Identifying if an Ubuntu has been installed in UEFI mode

An Ubuntu installed in UEFI mode can be detected the following way:

  • its /etc/fstab file contains an UEFI partition (mount point: /boot/efi)
  • it uses the grub-efi bootloader (not grub-pc)
  • from the installed Ubuntu, open a terminal (Ctrl+Alt+T) then type the following command:

    [ -d /sys/firmware/efi ] && echo "Installed in UEFI mode" || echo "Installed in Legacy mode"

Converting Ubuntu into UEFI or Legacy mode

Converting Ubuntu into UEFI mode

Note: Do not follow this procedure if your computer is already booting correctly. Use this procedure only if you believe you've accidentally installed Ubuntu in BIOS/CSM/legacy mode and you want it to boot in UEFI/UEFI mode.

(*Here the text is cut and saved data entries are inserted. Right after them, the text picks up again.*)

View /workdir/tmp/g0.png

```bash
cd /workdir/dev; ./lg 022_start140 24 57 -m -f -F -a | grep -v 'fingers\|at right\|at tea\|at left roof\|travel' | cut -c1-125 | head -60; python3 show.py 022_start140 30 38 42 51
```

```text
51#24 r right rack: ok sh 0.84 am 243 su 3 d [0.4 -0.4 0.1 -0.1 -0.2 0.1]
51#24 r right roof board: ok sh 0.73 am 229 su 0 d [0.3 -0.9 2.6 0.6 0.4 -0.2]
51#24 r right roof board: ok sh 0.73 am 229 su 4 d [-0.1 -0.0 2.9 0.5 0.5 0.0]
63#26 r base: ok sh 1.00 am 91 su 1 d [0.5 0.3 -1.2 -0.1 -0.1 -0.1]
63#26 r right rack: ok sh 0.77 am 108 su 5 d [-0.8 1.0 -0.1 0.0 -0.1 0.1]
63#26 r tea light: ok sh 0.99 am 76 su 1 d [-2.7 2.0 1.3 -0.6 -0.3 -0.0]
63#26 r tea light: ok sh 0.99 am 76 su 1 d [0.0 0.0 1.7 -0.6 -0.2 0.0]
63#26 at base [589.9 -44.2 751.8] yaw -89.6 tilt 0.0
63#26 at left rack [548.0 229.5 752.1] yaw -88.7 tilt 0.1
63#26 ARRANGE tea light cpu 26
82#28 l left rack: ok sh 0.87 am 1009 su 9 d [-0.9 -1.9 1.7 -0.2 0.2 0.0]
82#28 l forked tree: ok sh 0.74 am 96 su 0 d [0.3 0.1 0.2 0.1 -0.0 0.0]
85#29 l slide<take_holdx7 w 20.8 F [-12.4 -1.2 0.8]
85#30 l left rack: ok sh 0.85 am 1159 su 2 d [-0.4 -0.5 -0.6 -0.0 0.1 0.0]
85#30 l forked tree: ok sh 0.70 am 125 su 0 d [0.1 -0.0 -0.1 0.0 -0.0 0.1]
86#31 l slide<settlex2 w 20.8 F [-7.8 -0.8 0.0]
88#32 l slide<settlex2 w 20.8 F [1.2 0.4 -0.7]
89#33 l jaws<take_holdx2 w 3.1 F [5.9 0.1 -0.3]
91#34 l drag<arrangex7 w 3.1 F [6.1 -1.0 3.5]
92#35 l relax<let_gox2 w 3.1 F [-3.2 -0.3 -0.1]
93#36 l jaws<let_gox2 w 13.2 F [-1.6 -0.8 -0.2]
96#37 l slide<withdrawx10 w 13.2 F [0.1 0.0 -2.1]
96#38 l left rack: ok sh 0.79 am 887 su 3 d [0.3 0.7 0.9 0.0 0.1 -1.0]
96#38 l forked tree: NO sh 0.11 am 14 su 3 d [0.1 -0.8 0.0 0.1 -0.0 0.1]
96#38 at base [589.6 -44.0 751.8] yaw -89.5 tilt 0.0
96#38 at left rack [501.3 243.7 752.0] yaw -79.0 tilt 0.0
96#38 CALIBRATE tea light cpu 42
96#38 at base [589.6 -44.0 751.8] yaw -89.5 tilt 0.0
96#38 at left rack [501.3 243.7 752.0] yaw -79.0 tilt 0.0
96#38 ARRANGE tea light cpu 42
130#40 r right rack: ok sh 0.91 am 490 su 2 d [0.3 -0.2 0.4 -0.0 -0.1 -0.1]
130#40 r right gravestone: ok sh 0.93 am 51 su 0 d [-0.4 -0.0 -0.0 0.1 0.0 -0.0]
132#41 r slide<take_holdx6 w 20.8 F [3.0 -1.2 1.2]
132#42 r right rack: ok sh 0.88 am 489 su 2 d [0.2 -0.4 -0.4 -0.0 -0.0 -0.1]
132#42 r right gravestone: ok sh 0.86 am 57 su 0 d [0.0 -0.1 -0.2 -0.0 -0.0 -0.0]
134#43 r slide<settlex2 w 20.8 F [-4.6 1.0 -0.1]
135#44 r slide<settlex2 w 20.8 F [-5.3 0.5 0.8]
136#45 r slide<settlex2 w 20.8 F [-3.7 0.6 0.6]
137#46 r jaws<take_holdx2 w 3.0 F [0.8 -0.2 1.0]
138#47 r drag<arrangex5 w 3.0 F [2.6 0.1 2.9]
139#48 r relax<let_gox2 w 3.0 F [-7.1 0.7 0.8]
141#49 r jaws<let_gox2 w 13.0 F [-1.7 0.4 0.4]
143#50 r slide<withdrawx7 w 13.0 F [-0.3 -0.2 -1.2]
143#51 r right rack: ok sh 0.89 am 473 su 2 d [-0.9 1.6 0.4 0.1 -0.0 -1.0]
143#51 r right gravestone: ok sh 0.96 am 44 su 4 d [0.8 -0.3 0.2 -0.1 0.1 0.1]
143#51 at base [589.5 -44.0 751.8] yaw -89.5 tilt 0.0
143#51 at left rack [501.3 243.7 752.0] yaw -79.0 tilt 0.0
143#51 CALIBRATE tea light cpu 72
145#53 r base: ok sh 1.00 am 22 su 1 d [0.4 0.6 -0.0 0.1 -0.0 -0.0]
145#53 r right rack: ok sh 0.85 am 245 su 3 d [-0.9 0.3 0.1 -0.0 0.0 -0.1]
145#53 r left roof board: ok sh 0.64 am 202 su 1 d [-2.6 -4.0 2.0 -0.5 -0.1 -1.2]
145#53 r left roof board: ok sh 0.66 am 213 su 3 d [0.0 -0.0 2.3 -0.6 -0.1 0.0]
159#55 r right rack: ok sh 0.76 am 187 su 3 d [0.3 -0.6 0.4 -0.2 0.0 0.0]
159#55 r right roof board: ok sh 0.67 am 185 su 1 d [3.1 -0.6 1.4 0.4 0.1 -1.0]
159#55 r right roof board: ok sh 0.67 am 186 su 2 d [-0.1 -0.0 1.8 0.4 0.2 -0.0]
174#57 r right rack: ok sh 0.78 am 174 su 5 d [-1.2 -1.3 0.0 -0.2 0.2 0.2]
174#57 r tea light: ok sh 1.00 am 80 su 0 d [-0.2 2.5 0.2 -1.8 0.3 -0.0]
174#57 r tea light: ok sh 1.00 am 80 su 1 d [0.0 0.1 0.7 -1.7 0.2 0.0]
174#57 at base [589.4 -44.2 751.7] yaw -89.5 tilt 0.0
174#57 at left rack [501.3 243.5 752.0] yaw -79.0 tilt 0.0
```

  • Start Boot-Repair, click on "Advanced options", go to the "GRUB location" tab.

  • If you do not see a "Separate /boot/efi partition" line, this means that your PC does not have any UEFI partition. In this case, exit Boot-Repair, then create an UEFI partition (see the "Creating an UEFI partition" paragraph above).
  • If you see a "Separate /boot/efi partition" line, tick it then click the "Apply" button.
  • Set up your BIOS so that it boots the HDD in UEFI mode (see the ""Set up the BIOS in UEFI or Legacy mode" paragraph above).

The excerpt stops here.